Könnten wir uns nicht arrangieren?« flüsterte er. »Ich bin hier in einer ungemütlichen Lage und falle gleich von der Maschine.«

Er schaute mich an, während ich seinen Antrag überdachte. Ich wußte, daß ich auf die eine oder andere Art eine Entscheidung zu treffen hatte; sollte ich ihn als Mitreisenden akzeptieren oder nicht?

Aber ich würde ihn kaum von der Maschine werfen; so gut kannte ich mich dann doch!

»Na schön…«

Und so vollführten wir Argonauten der Zeit ein außergewöhnliches Ballett, hier in inmitten des Gewirrs meiner Maschine.
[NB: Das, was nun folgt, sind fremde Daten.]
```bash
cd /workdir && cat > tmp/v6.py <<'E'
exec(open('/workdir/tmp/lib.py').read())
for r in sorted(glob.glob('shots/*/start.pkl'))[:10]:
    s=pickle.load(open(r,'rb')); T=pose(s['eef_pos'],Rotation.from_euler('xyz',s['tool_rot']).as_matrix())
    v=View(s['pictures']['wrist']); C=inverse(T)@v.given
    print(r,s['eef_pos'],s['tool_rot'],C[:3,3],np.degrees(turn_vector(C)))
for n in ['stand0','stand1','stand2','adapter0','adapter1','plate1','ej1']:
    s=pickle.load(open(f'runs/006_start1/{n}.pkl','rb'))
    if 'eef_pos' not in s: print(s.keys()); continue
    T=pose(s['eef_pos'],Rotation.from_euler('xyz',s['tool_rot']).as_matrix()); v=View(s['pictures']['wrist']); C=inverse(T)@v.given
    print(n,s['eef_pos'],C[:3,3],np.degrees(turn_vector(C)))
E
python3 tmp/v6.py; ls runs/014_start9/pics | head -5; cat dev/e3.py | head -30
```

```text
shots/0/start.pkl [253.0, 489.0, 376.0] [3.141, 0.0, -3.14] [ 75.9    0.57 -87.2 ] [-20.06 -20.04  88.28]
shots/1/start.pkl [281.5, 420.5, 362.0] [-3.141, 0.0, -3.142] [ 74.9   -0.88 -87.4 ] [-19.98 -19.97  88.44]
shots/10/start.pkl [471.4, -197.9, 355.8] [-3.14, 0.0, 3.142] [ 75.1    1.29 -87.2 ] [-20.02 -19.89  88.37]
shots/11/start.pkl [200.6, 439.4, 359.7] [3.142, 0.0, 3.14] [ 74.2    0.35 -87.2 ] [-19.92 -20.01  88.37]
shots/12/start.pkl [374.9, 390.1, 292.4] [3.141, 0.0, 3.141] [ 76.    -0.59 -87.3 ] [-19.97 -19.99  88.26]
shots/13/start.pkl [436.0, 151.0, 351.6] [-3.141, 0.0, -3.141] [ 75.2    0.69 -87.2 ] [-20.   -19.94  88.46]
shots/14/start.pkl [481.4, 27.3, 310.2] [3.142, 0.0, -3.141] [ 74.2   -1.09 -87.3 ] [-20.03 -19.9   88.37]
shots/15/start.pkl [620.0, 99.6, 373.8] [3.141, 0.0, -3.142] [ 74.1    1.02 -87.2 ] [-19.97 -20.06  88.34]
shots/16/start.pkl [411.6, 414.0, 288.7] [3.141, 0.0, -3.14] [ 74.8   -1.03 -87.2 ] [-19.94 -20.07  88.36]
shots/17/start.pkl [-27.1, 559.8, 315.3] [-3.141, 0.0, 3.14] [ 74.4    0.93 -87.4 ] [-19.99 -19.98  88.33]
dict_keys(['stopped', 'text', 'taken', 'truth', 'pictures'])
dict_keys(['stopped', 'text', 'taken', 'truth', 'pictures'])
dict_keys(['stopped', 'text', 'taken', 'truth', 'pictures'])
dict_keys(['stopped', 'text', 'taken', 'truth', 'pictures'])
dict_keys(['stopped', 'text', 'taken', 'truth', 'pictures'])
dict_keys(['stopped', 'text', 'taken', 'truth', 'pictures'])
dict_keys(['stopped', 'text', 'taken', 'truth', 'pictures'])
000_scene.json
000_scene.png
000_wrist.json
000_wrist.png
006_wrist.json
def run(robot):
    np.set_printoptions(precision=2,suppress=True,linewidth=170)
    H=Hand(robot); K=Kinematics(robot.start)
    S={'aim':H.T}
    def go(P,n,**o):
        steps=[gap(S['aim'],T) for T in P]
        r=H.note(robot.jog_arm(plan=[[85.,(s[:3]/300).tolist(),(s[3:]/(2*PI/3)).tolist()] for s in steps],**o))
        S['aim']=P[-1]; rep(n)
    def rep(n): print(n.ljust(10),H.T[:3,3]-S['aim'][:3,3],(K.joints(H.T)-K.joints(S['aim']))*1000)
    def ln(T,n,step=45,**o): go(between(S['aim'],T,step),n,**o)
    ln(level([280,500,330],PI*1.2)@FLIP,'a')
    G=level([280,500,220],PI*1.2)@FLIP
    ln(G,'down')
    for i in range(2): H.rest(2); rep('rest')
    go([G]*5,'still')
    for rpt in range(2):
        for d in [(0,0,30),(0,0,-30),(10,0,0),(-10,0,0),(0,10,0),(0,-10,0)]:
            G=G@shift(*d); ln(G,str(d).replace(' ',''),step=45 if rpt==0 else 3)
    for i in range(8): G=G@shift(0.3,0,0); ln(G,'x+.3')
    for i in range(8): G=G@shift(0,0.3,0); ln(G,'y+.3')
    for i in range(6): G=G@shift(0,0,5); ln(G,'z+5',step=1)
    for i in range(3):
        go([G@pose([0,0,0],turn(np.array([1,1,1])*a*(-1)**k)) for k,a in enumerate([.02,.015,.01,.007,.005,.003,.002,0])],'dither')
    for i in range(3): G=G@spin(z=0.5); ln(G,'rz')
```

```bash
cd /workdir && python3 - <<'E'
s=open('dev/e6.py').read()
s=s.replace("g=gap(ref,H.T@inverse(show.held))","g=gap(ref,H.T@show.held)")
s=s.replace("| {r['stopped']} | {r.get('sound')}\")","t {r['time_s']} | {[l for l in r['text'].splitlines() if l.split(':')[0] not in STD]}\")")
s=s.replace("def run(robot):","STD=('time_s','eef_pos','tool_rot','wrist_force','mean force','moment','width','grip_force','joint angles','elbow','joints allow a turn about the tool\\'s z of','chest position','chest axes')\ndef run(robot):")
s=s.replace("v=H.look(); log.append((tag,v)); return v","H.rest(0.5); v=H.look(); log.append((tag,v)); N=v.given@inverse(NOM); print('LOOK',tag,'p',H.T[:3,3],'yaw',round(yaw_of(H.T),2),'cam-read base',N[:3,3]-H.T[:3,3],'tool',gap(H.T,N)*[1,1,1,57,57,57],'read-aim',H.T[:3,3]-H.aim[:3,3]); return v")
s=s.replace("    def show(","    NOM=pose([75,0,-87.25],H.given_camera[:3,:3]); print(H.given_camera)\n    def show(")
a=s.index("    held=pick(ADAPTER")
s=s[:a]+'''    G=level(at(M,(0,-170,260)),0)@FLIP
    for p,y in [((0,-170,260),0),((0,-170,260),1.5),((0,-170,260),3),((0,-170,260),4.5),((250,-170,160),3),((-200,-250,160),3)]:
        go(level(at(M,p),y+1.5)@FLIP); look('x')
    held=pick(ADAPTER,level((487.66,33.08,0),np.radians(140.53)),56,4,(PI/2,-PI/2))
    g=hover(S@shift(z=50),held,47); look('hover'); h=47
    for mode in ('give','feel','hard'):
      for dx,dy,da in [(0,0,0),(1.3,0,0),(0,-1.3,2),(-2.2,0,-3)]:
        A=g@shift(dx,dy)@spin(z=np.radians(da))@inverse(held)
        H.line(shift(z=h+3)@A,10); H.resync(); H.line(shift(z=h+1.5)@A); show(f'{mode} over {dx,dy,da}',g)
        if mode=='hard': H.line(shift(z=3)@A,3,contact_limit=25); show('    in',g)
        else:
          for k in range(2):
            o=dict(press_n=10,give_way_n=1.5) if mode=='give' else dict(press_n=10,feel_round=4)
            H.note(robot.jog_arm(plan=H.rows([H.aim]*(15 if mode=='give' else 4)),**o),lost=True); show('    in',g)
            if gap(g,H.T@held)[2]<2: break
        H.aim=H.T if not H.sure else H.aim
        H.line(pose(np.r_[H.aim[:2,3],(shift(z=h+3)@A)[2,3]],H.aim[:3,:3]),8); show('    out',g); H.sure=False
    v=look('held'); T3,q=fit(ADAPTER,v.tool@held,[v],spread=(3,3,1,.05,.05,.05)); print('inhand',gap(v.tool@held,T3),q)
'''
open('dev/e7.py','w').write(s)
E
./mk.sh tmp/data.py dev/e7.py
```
Ich hielt Nebogipfels Arm fest — um ihn vor einem Sturz zu bewahren und zu verhindern, daß er an die Steuerung der Maschine gelangte — und unter diversen Verrenkungen kam ich wieder aufrecht im Sattel zu sitzen. Schon als junger Mann war ich nicht besonders gelenkig gewesen, und als ich endlich wieder an meinem Platz war, keuchte ich ungehalten. Nebogipfel hatte sich mittlerweile in einem freien Abschnitt der Maschine bequem eingerichtet.

»Warum bist du mir gefolgt, Nebogipfel?«

Nebogipfel starrte hinaus in die düstere, verschwommene Landschaft der Zeitreise und antwortete nicht.

Ich konnte mir die Frage aber auch selbst beantworten. Ich erinnerte mich an seine Neugier und Faszination bei meiner Schilderung der Ersten Zukunft, als wir zusammen in der interplanetarischen Kapsel unterwegs waren. Der Morlock war einem Impuls gefolgt und mir hinterhergeklettert — einem durch Neugier motivierten Impuls, der ebenso wie bei mir noch auf die Affen zurückging! Ich fühlte mich dadurch merkwürdig gerührt, und meine Sympathie für Nebogipfel stieg etwas. Die Menschheit hatte sich in den Jahren, die uns trennten, zwar sehr verändert, aber hier war der Beweis, daß die Neugier, dieser unstillbare Drang nach Wissen — und die Skrupellosigkeit, die daraus resultierte — noch nicht ganz gestorben war.

Und dann tauchten wir in ein Licht ein — über meinem Kopf sah ich die Demontage der Sphäre — ungefiltertes Sonnenlicht überflutete die Maschine, und Nebogipfel heulte auf!

Ich setzte die Brille ab. Die befreite Sonne hing zunächst stationär am Himmel, doch nicht lange, und sie begann sich von ihrer fixierten Position wegzubewegen. Mit zunehmendem Tempo zog sie bogenförmig über den Himmel, und der Wechsel von Tag und Nacht kehrte wieder auf die Erde zurück. Schließlich schoß die Sonne so schnell über den Himmel, daß man ihr nicht mehr folgen konnte, sie wurde wieder zu einem Lichtband, und der Tag-Nacht-Rhythmus wich diesem uniformen und kalten, perlmuttartigen Glühen.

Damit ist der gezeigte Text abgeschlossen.